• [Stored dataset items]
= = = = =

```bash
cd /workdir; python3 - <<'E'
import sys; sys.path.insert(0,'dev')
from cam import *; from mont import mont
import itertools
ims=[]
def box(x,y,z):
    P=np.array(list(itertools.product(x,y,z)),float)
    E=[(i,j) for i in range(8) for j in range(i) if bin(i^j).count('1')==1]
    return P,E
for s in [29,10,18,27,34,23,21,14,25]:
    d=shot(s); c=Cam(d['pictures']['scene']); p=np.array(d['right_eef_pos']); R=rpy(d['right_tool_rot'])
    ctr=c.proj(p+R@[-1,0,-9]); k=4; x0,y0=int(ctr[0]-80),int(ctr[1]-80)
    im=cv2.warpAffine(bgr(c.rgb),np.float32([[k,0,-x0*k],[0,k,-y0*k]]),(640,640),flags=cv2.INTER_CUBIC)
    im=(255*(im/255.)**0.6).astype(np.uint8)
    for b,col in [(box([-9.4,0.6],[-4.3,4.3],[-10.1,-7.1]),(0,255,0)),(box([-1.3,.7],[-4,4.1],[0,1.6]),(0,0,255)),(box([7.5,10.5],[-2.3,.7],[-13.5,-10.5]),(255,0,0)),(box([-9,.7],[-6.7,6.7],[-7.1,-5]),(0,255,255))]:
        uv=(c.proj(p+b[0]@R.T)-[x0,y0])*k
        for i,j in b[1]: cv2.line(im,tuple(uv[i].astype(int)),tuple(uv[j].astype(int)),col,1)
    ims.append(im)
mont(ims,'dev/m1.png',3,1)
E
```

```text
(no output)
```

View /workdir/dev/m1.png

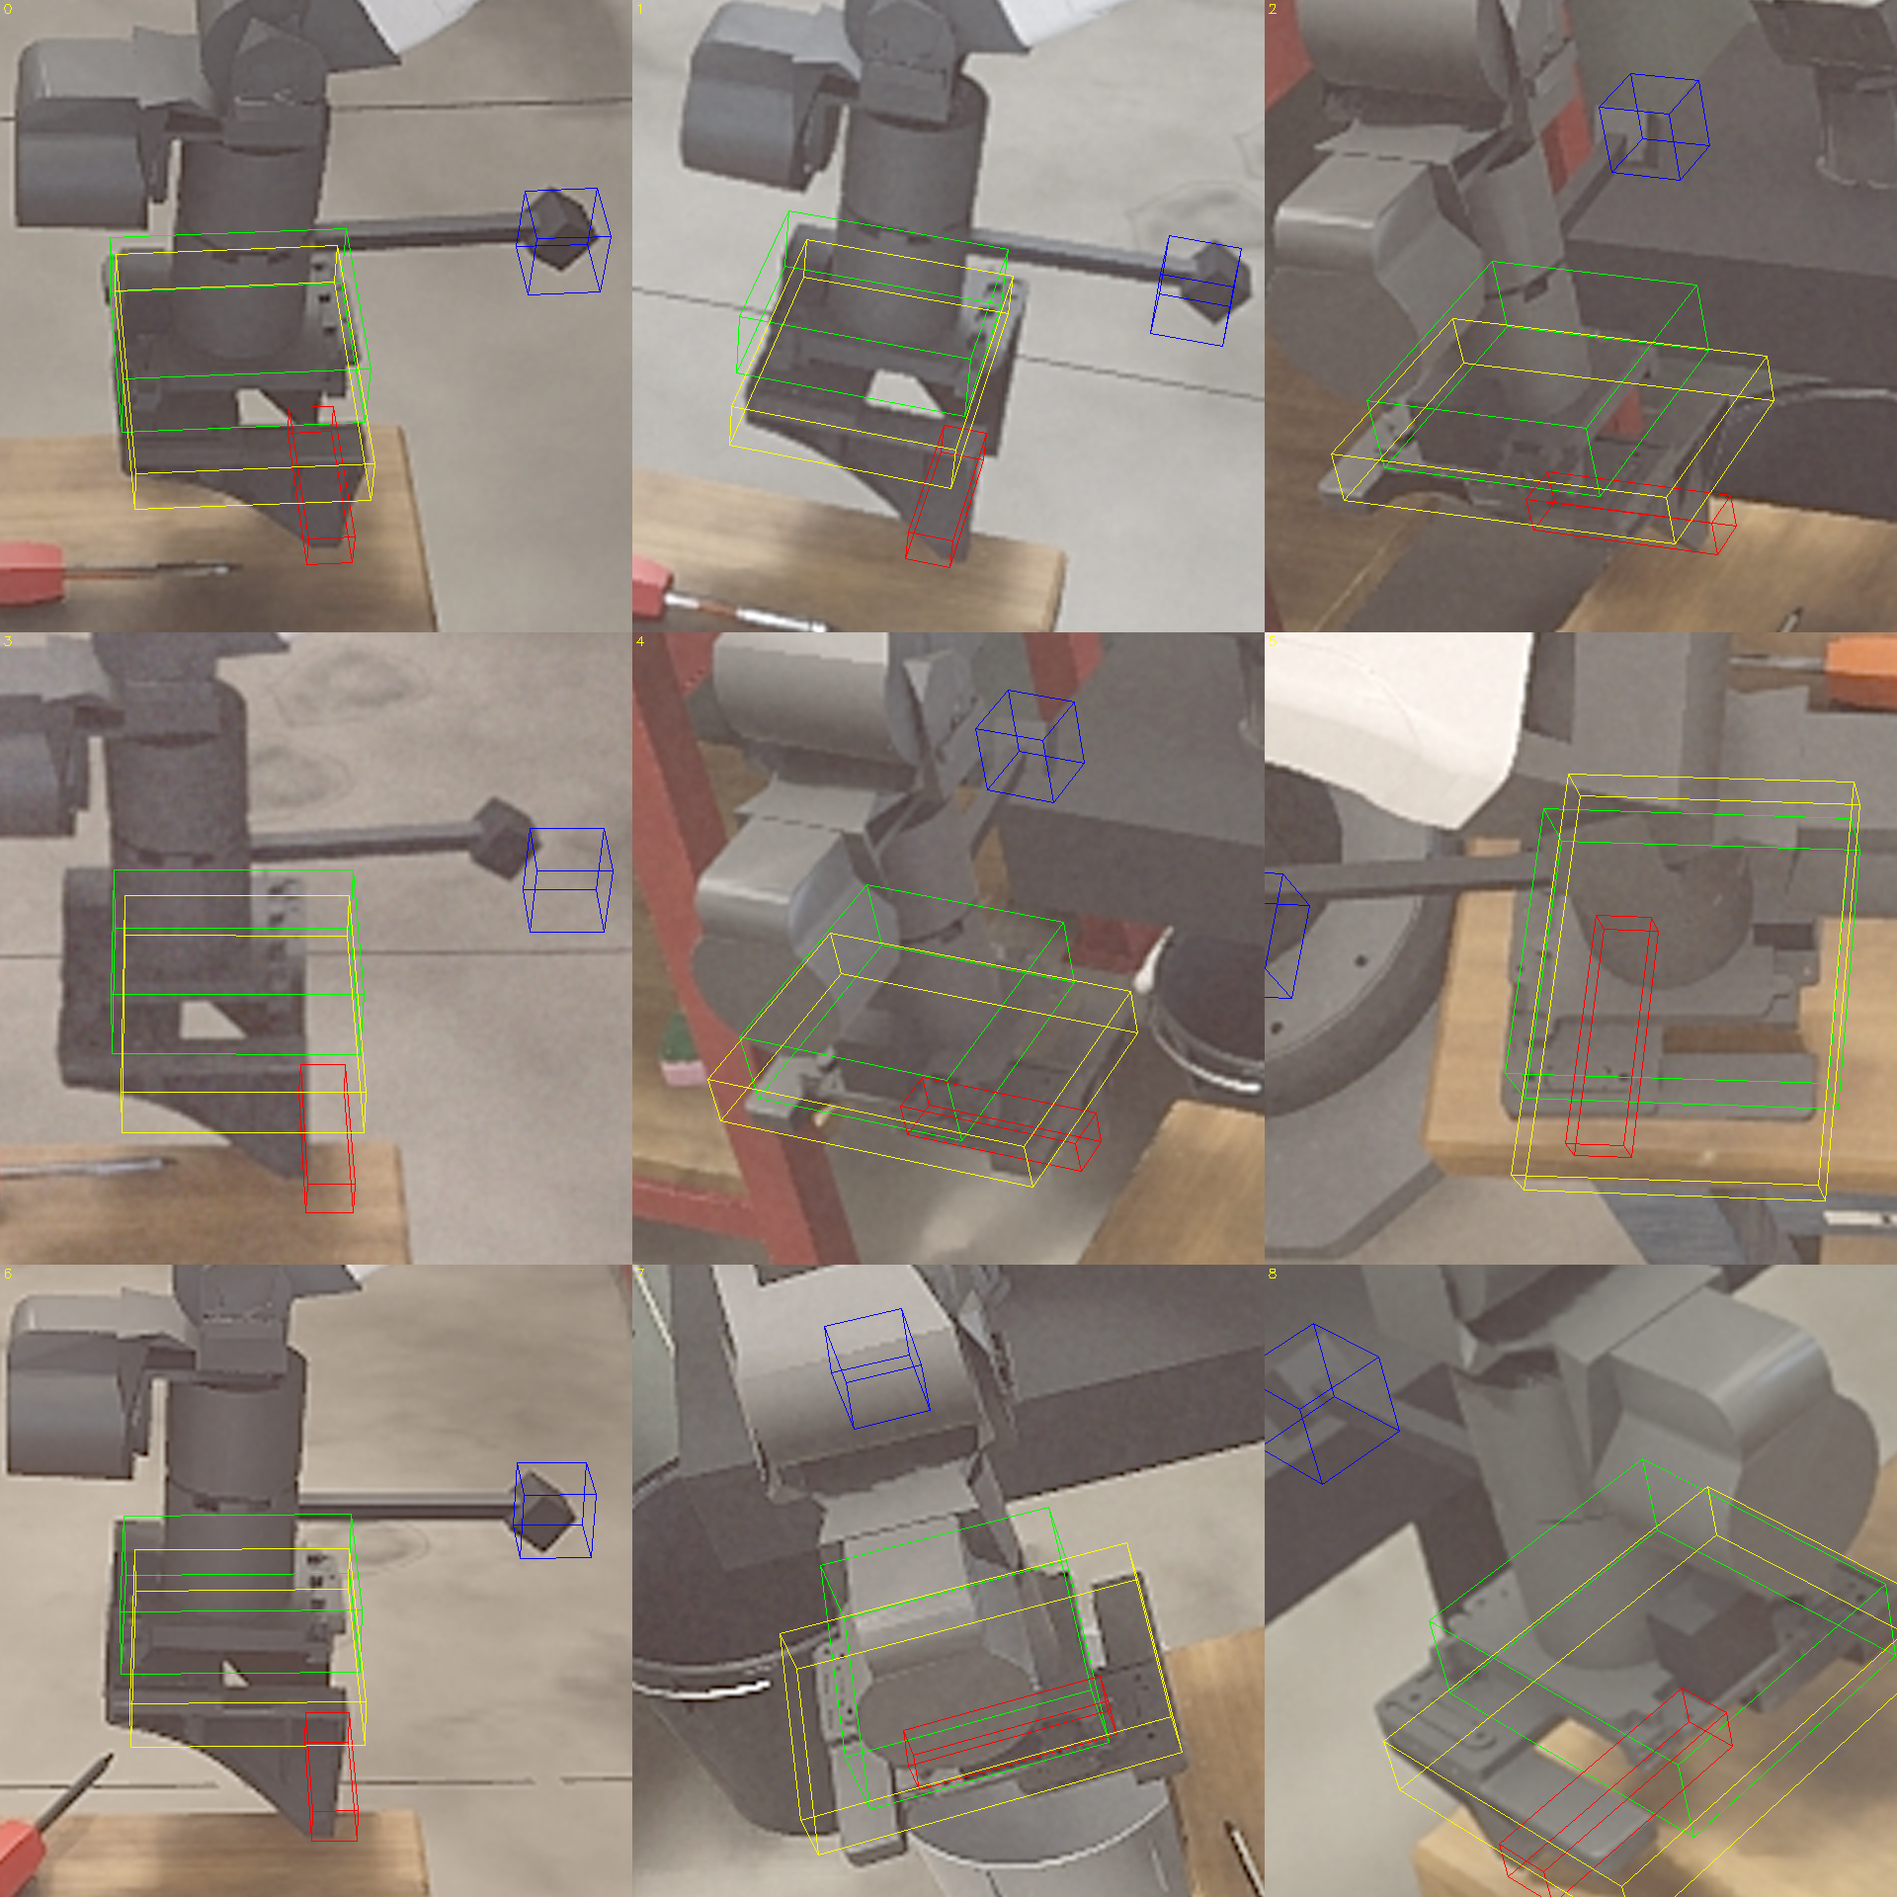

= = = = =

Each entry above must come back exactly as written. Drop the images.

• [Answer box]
```bash
cd /workdir; python3 - <<'E'
import sys; sys.path.insert(0,'dev')
from cam import *; from mont import mont
import itertools
ims=[]
def box(x,y,z):
    P=np.array(list(itertools.product(x,y,z)),float)
    E=[(i,j) for i in range(8) for j in range(i) if bin(i^j).count('1')==1]
    return P,E
for s in [29,10,18,27,34,23,21,14,25]:
    d=shot(s); c=Cam(d['pictures']['scene']); p=np.array(d['right_eef_pos']); R=rpy(d['right_tool_rot'])
    ctr=c.proj(p+R@[-1,0,-9]); k=4; x0,y0=int(ctr[0]-80),int(ctr[1]-80)
    im=cv2.warpAffine(bgr(c.rgb),np.float32([[k,0,-x0*k],[0,k,-y0*k]]),(640,640),flags=cv2.INTER_CUBIC)
    im=(255*(im/255.)**0.6).astype(np.uint8)
    for b,col in [(box([-9.4,0.6],[-4.3,4.3],[-10.1,-7.1]),(0,255,0)),(box([-1.3,.7],[-4,4.1],[0,1.6]),(0,0,255)),(box([7.5,10.5],[-2.3,.7],[-13.5,-10.5]),(255,0,0)),(box([-9,.7],[-6.7,6.7],[-7.1,-5]),(0,255,255))]:
        uv=(c.proj(p+b[0]@R.T)-[x0,y0])*k
        for i,j in b[1]: cv2.line(im,tuple(uv[i].astype(int)),tuple(uv[j].astype(int)),col,1)
    ims.append(im)
mont(ims,'dev/m1.png',3,1)
E
```

```text
(no output)
```

View /workdir/dev/m1.png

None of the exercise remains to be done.